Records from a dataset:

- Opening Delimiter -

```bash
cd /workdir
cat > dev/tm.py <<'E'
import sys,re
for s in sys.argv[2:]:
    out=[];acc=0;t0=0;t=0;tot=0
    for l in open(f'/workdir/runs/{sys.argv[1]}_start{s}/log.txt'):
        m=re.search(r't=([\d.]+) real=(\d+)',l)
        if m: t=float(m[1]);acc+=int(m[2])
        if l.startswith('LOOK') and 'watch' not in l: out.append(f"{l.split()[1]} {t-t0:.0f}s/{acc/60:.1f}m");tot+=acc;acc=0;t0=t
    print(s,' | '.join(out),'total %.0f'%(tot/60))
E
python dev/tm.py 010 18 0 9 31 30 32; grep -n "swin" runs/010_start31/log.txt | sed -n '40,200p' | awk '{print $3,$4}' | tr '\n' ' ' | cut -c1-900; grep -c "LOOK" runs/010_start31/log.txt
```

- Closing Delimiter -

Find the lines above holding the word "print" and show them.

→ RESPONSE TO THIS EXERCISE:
    print(s,' | '.join(out),'total %.0f'%(tot/60))
python dev/tm.py 010 18 0 9 31 30 32; grep -n "swin" runs/010_start31/log.txt | sed -n '40,200p' | awk '{print $3,$4}' | tr '\n' ' ' | cut -c1-900; grep -c "LOOK" runs/010_start31/log.txt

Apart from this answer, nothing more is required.